De suas influências, Mary-Kate sai em vívidos detalhes sobre a observação de como as mulheres ao seu redor estão vestidas. "Nós tivemos as nossas observações sobre a mudança da moda, quando deixou de ser tão anos 80 ao slipdress e o lábio escuro. As estudantes voltando da faculdade no era grunge. E, em seguida, Lori Loughlin [Full House] e ainda Donna Karan." Foi na época da moda masculina de riscas de Gaultier. Em seguida, o hit: Era grunge - vestir-se ainda é a base de sua aparência hoje - tudo o que elas têm! habilidade em vestidos em camadas, blusas, costura de forma livre, experimentação e vendo possibilidades de reaproveitamento, redimensionando e separando coisas...Mas Mary-Kate e Ashley Olsen nasceram em 1986, e coleção grunge de Marc Jacobs para Perry Ellis saiu em 1992. Então, isso foi quando elas tinham seis anos? Elas confirmam, inexpressivas.

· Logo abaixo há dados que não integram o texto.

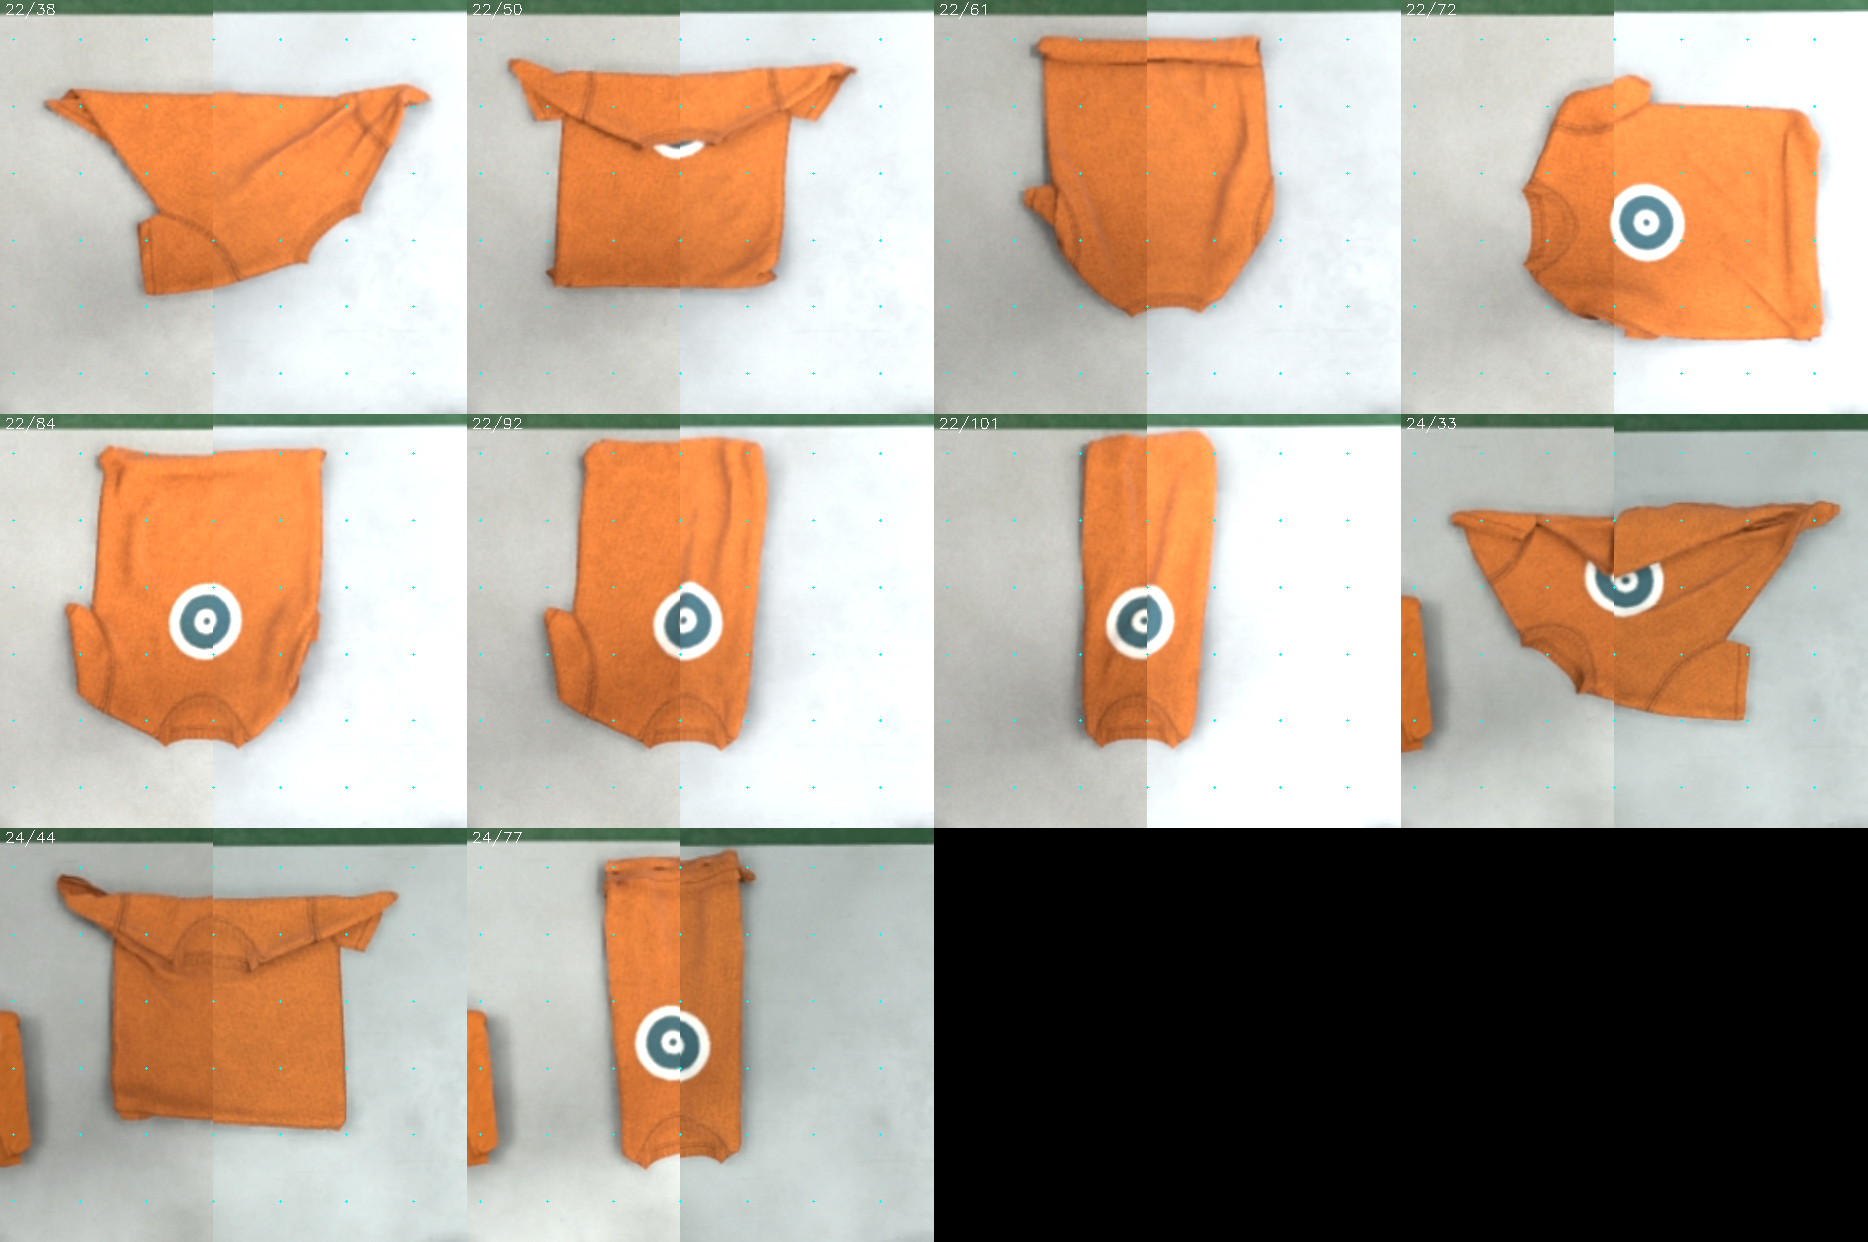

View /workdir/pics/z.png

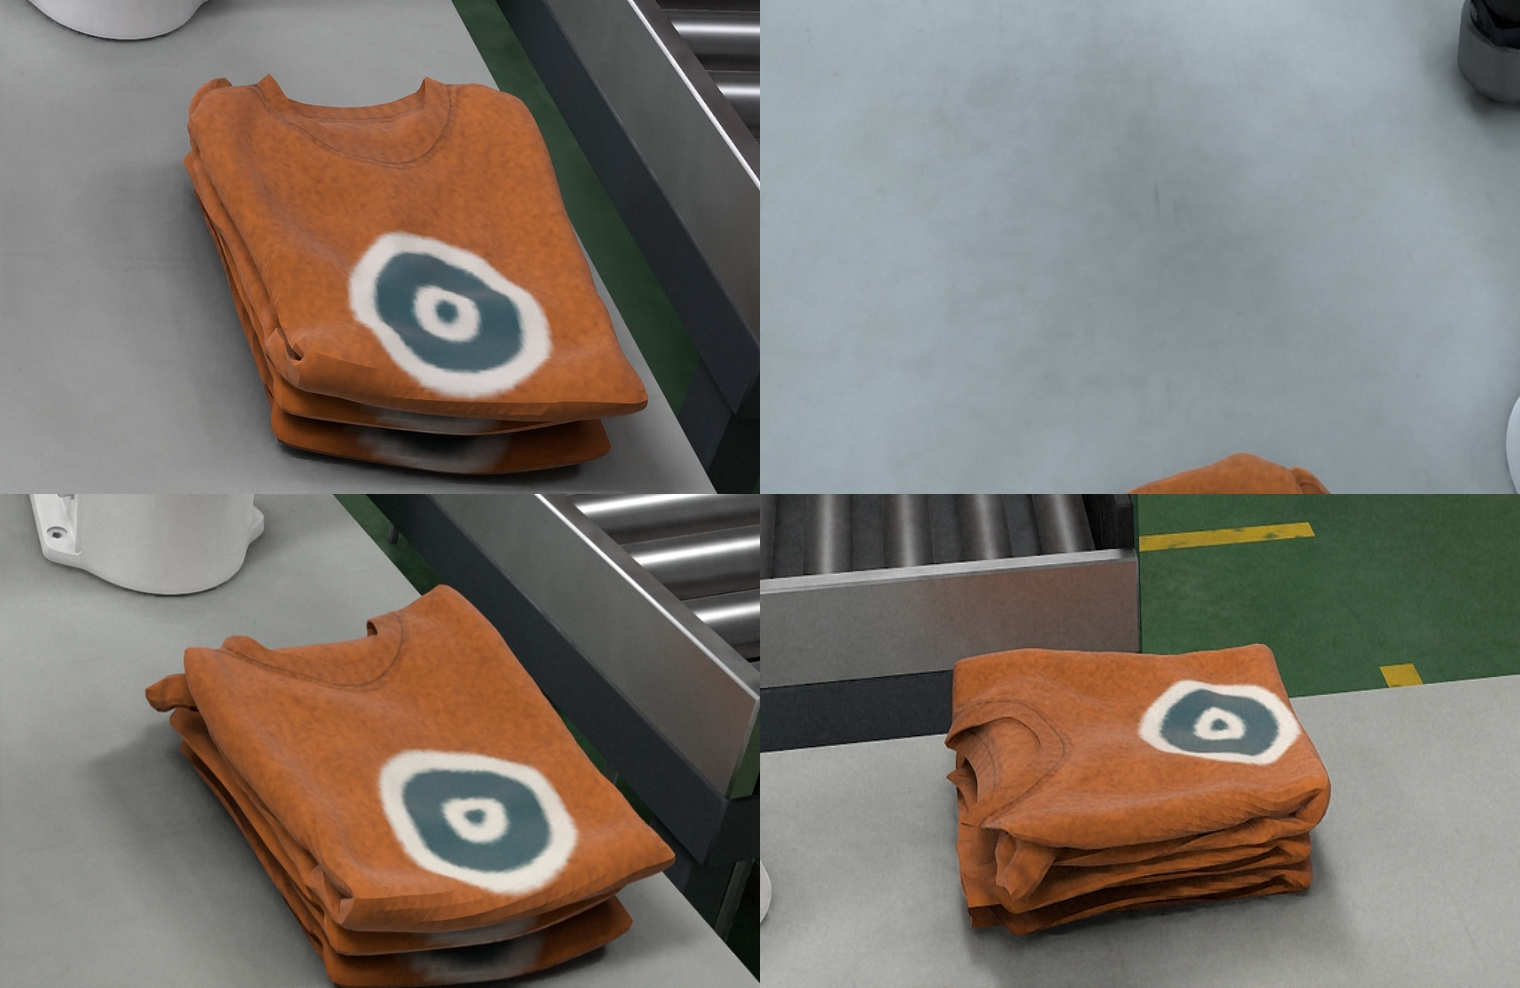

Você muitas vezes se vê pensando, em choque o rumo em que tomou as gêmeas Olsen, mas que, na verdade, é o menos surpreendente de como elas são sobreviventes da fama na infância, que extraíram e reaplicaram os aspectos positivos de suas experiências para reinventar-se como adultas altamente eficazes. O nível crítico-aprovação da The Row atingiu este ano, e só em suas mentes o limite do que elas querem atingir. Perguntado sobre como elas vêem o seu futuro, a resposta é impressionante. "Eu quero gerenciar um estúdio (de criação)", diz Ashley, pensativa. "Eu provavelmente gostaria de gerir outras pessoas em suas marcas. Poderia ser uma artista. A jovem designer. Poderia ser uma marca já existente." Se isso foi dito por qualquer outra pessoa, de 24, você iria colocá-lo para dormir, sonho juvenil. Mas a partir de experiências vividas - a vida toda - no meio dos negócios? Há dez anos, portanto, não seria surpreendente se a pequena Ashley e Mary-Kate Olsen acabarem por serem duas das maiores players da moda norte-americano, primeiras em meados do século vinte. "A coisa sobre nós", Mary-Kate diz, "é que pensamos grande. Enorme." Afinal de contas, em 2021, eles vão ter apenas 34.


Por: Sarah Mower (Vogue US; Abril, 2011).